Monday, November 14, 2022

AND AWAY WE GO!

 


There has been a long-standing tradition of making successful television shows out of popular Broadway plays and theatrical movies, from THE NAKED CITY, TOPPER and MR LUCKY to MASH, THE ODD COUPLE, and ALICE.  A while back Hollywood began to reverse the trend, making inferior films based on successful television series.

The first tv series based on a play and/or movie was MAMA, based on the 1944 play and 1948 movie I REMEMBER MAMA.  The show ran on CBS from July 1, 1949 to July 27, 1956.  The cast included a young Dick Van Patten of EIGHT IS ENOUGH.

The second series taken from a play and/or movie was THE FRONT PAGE, starring real life journalist John Daly (who would later become famous at the host of WHAT’S MY LINE) as newspaper editor Walter Burns.  It had a brief run from September 29, 1949, to January 26, 1950.

The third movie turned into a television series was THE LIFE OF RILEY, a successful radio comedy that was made into a movie in 1948.  Both the radio show and the movie, and eventually the tv series, starred William Bendix as Chester A Riley.  But Bendix was not tv’s first Riley.

Television’s first Chester A Riley was none other than “honeymooner” Jackie Gleason. 

William Bendix was supposed to have starred in the initial television version, but Bendix's RKO Radio Pictures movie contract prevented him from appearing. 

The first series was telecast from October 4, 1949 to March 28, 1950.  It won television's first Emmy, for "Best Film Made For and Shown on Television". According to Wikipedia it came to an end because the producer and the sponsor, Pabst Brewing Company, reached an impasse on extending the series for a full 39-week season.

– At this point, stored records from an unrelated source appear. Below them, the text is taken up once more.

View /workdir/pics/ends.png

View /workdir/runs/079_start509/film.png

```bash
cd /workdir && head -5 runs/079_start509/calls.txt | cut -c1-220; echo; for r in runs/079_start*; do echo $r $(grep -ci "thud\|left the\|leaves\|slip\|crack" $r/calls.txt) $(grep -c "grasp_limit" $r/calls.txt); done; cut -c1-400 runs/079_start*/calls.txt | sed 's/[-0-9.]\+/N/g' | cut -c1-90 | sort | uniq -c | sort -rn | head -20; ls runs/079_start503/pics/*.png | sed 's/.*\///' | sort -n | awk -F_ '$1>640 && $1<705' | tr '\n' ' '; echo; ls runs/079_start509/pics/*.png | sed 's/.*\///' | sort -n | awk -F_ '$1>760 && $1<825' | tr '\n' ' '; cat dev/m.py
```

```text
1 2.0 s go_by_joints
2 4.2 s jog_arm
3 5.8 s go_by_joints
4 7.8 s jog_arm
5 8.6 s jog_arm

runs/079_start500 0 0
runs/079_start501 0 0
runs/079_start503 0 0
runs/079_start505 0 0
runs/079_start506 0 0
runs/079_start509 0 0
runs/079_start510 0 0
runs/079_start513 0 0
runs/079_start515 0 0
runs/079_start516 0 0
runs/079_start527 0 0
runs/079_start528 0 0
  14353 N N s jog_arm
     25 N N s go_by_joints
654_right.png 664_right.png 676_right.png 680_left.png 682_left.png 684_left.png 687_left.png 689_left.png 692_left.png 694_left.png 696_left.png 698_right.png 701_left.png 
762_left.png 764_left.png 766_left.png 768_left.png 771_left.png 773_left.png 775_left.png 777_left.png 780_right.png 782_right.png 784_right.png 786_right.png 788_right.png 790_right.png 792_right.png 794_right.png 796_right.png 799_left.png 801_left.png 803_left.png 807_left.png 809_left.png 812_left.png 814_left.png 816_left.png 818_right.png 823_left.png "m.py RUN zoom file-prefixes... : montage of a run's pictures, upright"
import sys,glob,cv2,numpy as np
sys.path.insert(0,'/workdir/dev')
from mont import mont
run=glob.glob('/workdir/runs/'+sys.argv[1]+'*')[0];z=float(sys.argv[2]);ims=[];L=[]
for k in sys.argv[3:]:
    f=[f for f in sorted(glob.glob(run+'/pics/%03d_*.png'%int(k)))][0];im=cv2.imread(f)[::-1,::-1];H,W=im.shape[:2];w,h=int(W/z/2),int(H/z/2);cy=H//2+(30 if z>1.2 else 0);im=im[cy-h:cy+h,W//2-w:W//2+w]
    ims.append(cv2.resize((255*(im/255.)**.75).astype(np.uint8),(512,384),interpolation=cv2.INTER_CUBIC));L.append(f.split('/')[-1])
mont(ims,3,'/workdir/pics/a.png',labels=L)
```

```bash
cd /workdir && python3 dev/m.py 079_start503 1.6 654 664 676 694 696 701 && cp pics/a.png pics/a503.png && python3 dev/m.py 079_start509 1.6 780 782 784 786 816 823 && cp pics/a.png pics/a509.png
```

The show returned on January 2, 1953, with a totally new cast that now included William Bendix as Chester A and Marjorie Reynolds as Mrs. Riley, and lasted for 6 seasons.  I remember watching it as a child.

Speaking of first actors to appear in a role and Jackie Gleason – Audrey Meadows, who became famous as Alice Kramden on the iconic HONEYMOONERS tv show, was not the first actress to portray Alice on tv.  The original Alice Kramden, to Jackie Gleason’s Ralph when “the Honeymooners” first appeared as a regular series of skits on the DuMont Network's "Cavalcade of Stars" was Pert Kelton

Kelton appeared in the original 10 to 20-minute sketches.  She was abruptly replaced by Audrey Meadows as a result of blacklisting - the practice of denying employment to screenwriters, actors, directors, musicians, and other American entertainment professionals during the mid-20th century because they were accused of having Communist ties or sympathies, a practice that grew out of Joseph McCarthy’s House Un-American Activities Committee witch hunt.  Instead of acknowledging she was being blacklisted, the producers explained that her departure was based on heart problems.

Kelton is most famous for her Broadway role as Mrs. Paroo, the Irish mother of the town librarian Marian Paroo, in Meredith Willson's Broadway musical THE MUSIC MAN, a role she reprised in the 1962 film version of the show.

FYI – Broadway legend Elaine Stritch played Trixie, the burlesque dancer wife of Ed Norton, for one sketch before being replaced by Joyce Randolph.

And another FYI – Joseph McCarthy’s chief counsel and aide in his Communist witch hunt was lawyer Roy Cohn, who later became Donald Trump’s mentor and lawyer when he was starting out in the real estate business and who was a great influence on Trump.